Perhaps this is, in part, a testing strategy?

regards, chip

clicl...@freenet.de

unread,
Apr 30, 2009, 4:43:45 PM4/30/09
to

Chip Eastham schrieb:

I had no problem acecessing it on Thursday at 02:43 GMT+01:00 (for
reference, your message above arrived on Thursday 21:16 GMT+01:00).

The jpg picture is a self-promotion showing Vladimir (I guess it's
him) next to a cybertester ad ("Command the brilliance of a thousand
cocktailed mathematicians") displayed on what looks like an outdoor
ATM purporting to be made by Wincor/Nixdorf, and the file is a
whopping 1.3 MByte in size.

Martin.

Vladimir Bondarenko

unread,
Jun 15, 2009, 8:23:28 PM6/15/09
to
At times, I ask myself,

Could some events of my life be a mere
application of the probability theory?

MeAmI.org

unread,
Jun 16, 2009, 1:57:49 AM6/16/09
to

Musatov * Bondarenko | Riemann Hypothesis / Matlab Seed Proof ...2
posts - 1 author - Last post: May 29
Mathematical Directorhttp://www.cybertester.com/ Cyber Tester ...
From: Martin Musatov Date: 25 May, 2009 03:36:14 Message: 2 of 6 ...
http://groups.google.com/group/sci.math.num-analysis/browse_thread/thread/5d24e88347ab4462

Yet another funny bug in Maple 13...6 posts - Last post: 3 days ago
http://www.cybertester.com/ Cyber Tester Ltd. .... Math Forum
Discussions Martin Musatov wrote:> Vladimir Bondarenko ...
http://www.groupsrv.com/science/post-3086746.html

An exact simplification challenge - 91 (eerie PolyGamma) -
comp ...http://www.cybertester.com/ Cyber Tester Ltd. ... search
sci.math: "Musatov" and "Eerie". Want to keep going?
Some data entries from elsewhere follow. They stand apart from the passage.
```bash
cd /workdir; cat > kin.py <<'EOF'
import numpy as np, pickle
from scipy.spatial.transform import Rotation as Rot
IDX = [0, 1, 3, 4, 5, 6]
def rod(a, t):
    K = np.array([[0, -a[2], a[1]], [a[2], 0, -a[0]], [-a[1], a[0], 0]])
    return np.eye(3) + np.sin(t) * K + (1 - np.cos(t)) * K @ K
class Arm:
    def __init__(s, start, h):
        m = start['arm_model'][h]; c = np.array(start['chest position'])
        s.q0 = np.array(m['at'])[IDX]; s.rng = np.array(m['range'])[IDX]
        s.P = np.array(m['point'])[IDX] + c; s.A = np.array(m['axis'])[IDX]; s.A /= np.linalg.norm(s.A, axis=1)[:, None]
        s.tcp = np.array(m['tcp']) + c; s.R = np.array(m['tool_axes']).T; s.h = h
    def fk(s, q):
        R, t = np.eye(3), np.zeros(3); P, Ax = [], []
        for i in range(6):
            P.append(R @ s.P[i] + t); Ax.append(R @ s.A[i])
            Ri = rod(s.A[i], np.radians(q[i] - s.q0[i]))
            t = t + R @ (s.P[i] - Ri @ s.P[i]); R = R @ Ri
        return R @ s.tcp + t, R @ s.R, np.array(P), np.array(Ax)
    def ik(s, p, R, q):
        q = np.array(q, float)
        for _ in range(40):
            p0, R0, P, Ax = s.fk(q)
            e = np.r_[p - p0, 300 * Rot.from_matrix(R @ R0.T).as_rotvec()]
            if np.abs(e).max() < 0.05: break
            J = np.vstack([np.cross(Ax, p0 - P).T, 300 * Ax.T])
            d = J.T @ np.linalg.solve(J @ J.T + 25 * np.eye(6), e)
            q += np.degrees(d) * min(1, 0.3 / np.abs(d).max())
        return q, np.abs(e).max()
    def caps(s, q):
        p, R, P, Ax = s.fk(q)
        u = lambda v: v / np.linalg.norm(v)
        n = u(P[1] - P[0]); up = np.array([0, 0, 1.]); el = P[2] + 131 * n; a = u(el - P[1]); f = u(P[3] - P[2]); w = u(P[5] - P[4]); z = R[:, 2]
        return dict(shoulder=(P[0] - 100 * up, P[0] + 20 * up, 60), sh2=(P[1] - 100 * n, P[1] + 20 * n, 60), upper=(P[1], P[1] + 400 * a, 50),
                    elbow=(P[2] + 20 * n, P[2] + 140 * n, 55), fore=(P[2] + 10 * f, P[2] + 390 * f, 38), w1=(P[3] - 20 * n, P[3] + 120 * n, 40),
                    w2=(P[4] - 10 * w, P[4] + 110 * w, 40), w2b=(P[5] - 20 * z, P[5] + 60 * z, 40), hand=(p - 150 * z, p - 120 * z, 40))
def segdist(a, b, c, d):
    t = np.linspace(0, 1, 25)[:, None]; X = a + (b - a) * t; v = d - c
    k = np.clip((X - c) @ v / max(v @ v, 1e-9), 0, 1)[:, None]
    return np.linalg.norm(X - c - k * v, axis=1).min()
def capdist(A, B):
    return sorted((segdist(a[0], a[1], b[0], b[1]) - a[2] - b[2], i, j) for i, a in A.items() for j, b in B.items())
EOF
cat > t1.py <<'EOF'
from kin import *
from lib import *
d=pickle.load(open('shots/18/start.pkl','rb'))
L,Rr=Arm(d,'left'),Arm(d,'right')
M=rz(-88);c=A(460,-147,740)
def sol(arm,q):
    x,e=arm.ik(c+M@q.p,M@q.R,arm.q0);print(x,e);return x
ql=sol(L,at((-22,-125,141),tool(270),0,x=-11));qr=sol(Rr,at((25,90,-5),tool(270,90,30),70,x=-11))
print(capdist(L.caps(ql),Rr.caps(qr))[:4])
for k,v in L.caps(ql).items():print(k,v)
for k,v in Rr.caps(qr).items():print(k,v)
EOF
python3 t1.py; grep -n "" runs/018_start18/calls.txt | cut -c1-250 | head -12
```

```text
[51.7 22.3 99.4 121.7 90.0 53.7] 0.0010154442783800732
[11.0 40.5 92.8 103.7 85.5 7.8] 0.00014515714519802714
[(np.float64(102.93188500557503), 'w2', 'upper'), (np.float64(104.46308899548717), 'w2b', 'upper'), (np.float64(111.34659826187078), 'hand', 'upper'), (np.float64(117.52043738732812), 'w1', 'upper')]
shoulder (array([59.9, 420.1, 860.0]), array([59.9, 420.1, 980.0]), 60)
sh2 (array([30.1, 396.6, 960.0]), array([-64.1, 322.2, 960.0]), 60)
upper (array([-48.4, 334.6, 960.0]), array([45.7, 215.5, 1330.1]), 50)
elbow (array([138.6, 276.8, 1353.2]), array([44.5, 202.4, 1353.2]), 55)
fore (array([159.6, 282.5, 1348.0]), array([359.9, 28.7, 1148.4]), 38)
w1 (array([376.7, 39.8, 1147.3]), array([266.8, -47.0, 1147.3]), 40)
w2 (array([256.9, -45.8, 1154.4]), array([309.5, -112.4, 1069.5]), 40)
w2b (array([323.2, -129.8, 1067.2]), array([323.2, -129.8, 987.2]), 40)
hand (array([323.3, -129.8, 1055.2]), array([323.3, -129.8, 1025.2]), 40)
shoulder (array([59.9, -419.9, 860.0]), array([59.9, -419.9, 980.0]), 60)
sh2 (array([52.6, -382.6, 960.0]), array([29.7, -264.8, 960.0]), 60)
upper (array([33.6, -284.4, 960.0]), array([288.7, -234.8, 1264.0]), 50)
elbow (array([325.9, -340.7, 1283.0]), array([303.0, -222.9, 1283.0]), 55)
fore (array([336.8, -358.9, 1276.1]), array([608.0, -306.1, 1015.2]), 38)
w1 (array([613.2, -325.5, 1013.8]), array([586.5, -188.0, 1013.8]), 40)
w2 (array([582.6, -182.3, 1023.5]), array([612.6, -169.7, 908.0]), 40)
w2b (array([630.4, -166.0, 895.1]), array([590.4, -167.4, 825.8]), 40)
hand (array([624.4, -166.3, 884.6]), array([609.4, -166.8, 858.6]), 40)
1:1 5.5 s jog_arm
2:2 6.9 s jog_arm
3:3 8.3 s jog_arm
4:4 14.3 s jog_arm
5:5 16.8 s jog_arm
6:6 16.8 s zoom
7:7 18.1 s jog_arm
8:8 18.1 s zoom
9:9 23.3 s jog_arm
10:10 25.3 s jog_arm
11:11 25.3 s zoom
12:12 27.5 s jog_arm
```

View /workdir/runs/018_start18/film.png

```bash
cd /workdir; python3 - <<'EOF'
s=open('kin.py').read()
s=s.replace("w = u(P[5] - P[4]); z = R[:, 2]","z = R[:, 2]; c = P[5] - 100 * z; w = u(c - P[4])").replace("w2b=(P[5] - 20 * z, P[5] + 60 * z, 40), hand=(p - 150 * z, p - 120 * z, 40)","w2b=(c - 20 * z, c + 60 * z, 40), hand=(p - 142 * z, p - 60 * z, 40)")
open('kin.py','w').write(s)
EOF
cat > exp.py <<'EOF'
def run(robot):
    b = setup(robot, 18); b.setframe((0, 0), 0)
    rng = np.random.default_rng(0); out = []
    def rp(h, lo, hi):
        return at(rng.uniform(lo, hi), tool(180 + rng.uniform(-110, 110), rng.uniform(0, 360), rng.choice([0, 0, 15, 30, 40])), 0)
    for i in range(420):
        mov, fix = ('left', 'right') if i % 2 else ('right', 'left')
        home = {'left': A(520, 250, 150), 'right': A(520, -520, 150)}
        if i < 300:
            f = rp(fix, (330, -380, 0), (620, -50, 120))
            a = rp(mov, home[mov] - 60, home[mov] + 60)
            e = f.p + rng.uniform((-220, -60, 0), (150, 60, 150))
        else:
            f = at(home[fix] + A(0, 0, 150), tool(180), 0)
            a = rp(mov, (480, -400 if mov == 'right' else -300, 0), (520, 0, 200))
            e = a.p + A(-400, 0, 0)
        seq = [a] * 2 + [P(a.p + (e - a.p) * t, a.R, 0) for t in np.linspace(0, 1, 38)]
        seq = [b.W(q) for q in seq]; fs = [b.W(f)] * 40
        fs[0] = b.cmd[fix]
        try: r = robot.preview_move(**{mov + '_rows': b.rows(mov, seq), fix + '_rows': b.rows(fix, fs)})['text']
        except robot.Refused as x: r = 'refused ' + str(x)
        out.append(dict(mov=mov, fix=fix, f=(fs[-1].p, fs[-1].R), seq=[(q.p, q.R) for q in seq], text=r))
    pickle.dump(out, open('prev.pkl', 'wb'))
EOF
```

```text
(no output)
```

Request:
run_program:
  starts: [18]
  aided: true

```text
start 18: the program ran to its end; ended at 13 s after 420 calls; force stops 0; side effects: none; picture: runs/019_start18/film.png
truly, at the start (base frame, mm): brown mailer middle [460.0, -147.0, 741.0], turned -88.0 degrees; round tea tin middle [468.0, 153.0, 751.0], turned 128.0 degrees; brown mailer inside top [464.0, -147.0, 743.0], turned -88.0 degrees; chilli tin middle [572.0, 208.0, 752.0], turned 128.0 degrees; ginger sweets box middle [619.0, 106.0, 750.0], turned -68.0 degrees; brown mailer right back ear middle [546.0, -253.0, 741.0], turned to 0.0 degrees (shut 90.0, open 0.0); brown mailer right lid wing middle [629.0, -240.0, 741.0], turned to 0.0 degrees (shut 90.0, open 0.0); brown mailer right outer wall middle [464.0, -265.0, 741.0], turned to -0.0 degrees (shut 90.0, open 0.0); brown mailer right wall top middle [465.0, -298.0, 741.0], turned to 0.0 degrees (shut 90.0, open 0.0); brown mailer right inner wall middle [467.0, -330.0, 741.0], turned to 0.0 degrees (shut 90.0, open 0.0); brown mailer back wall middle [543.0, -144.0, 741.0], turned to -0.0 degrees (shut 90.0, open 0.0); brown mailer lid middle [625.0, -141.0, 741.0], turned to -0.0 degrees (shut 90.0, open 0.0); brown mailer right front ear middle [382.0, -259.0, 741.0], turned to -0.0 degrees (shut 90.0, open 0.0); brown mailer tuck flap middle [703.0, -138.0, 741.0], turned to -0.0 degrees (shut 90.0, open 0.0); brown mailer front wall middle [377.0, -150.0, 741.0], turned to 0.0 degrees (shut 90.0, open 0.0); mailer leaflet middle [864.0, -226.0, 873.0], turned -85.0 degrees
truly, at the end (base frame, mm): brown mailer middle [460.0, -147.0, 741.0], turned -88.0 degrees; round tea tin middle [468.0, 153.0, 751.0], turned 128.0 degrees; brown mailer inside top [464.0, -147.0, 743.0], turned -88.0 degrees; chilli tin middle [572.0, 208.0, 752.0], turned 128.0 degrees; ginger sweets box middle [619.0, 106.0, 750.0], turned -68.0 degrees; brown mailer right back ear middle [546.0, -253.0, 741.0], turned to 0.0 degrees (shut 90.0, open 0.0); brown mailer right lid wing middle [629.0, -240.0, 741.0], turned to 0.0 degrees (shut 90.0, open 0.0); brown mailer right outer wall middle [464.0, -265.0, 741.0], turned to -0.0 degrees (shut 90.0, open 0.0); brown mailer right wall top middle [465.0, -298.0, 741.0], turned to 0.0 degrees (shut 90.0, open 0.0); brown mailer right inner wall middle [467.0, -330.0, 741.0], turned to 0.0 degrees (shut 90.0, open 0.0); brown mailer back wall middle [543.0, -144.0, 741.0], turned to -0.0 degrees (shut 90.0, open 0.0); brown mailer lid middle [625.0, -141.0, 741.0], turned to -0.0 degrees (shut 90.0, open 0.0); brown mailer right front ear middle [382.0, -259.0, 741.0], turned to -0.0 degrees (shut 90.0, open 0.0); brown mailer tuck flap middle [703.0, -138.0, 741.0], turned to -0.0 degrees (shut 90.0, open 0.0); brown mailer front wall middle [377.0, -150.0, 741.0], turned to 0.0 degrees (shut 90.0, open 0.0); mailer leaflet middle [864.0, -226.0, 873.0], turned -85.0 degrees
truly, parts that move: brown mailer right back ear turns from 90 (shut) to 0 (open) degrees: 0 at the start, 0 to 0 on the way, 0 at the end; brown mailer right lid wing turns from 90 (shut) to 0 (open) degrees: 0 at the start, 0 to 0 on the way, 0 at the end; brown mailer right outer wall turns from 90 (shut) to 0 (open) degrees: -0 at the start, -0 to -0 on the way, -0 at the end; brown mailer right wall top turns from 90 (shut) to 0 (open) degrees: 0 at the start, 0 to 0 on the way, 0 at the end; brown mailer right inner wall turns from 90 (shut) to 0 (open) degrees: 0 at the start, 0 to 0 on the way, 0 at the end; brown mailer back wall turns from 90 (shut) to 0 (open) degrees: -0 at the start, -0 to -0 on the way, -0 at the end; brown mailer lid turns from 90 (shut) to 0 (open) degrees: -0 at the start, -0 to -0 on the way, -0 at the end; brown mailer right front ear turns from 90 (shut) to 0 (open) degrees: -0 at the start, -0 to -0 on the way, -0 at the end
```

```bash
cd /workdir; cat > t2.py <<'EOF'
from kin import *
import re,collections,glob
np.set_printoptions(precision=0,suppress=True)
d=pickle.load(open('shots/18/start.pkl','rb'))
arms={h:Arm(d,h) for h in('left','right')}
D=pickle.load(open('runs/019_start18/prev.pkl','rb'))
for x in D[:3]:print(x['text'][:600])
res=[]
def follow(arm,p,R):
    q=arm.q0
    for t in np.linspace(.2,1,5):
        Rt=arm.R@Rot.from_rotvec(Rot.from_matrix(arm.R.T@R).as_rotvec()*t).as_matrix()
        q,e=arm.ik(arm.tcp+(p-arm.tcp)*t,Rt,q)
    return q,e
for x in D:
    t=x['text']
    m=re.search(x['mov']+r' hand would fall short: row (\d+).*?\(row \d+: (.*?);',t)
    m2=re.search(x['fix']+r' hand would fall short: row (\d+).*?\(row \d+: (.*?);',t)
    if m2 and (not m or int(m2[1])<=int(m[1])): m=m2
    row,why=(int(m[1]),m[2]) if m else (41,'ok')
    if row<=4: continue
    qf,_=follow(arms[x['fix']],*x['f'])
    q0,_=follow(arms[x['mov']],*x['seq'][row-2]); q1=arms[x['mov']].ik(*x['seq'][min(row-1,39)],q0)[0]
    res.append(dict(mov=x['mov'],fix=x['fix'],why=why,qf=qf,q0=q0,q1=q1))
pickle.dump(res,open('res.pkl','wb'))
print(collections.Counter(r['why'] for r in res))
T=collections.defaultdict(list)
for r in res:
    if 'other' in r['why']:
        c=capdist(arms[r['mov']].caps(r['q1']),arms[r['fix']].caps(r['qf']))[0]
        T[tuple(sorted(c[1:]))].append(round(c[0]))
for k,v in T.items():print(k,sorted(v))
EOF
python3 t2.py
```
I enjoy it. It
keeps getting more gratifying ...
http://groups.google.com/group/comp.soft-sys.math.maple/browse_thread/thread/030521fe65ef689b

Math Forum Discussions Now the gate has opened as recognized proven by
Musatov (2009) ... Bondarenko Co-founder, CEO, Mathematical
Directorhttp://www.cybertester.com/Cyber Tester ...
http://mathforum.org/kb/thread.jspa?messageID=6727340&tstart=0

Yet another funny bug in Maple 13 - sci.math | Google Groups6 posts -
4 authors - Last post: 2 days ago
http://www.cybertester.com/ Cyber Tester Ltd. ..... Martin Musatov
P=NP Freedom Fighter fighting in Panama with the rebels since
1993. ...
http://groups.google.com/group/sci.math/browse_thread/thread/99b528cc71f3bf20/283ee259e71212f4?lnk=raot

Math Forum Discussions Jun 13, 2009 ... http://www.cybertester.com/
Cyber Tester Ltd.
---------------------------------------------------------- ... Martin
Michael Musatov ...
http://mathforum.org/kb/thread.jspa?threadID=1954511&tstart=0

Discussions - sci.math.symbolic | Google Groups... CEO, Mathematical
Director [link] Cyber Tester Ltd. ... Proof pi is NOT irrational:
[link] Musatov (Inverse 19 Mathematics Co-Creator): not the only
but ...
http://groups.google.com/group/sci.math.symbolic?lnk=rgr

Discussions - sci.math.symbolic | Google Groups10 posts - 9 authors -
Last post: Jun 9
... CEO, Mathematical Director [link] Cyber Tester Ltd. ... Proof pi
is NOT irrational: [link] Musatov (Inverse 19 Mathematics Co-
Creator): ...
http://groups.google.com/group/sci.math.symbolic

Math Forum Discussions Jun 13, 2009 ... http://www.cybertester.com/
Cyber Tester Ltd. > >
---------------------------------------------------------- ... Martin
Michael Musatov ...
http://mathforum.org/kb/message.jspa?messageID=6750376&tstart=120

Dave

unread,
Jun 22, 2009, 8:14:01 AM6/22/09
to

probably

Vladimir Bondarenko

unread,
Jul 19, 2009, 2:48:57 PM7/19/09
to

Maybe within a couple of months I will know
the answer.

Vladimir Bondarenko

unread,
Aug 24, 2009, 11:18:19 AM8/24/09
to
It's painful to see sci.math.symbolic in such a state

Richard Fateman

unread,
Aug 24, 2009, 5:39:47 PM8/24/09
to
Vladimir Bondarenko wrote:
> It's painful to see sci.math.symbolic in such a state

use a better news server. I use nntp.aioe.org and it filters out the
nonsense.

It even filters out all but the most recent "year of Cyber Tester".
Anyway, what year was that, 2007?

Vladimir Bondarenko

unread,
Aug 26, 2009, 2:12:42 AM8/26/09
to

Vladimir Bondarenko

unread,
Sep 27, 2009, 9:10:22 PM9/27/09
to
Hope to be back reasonably soon.

Meanwhile, going to visit China within the next weeks.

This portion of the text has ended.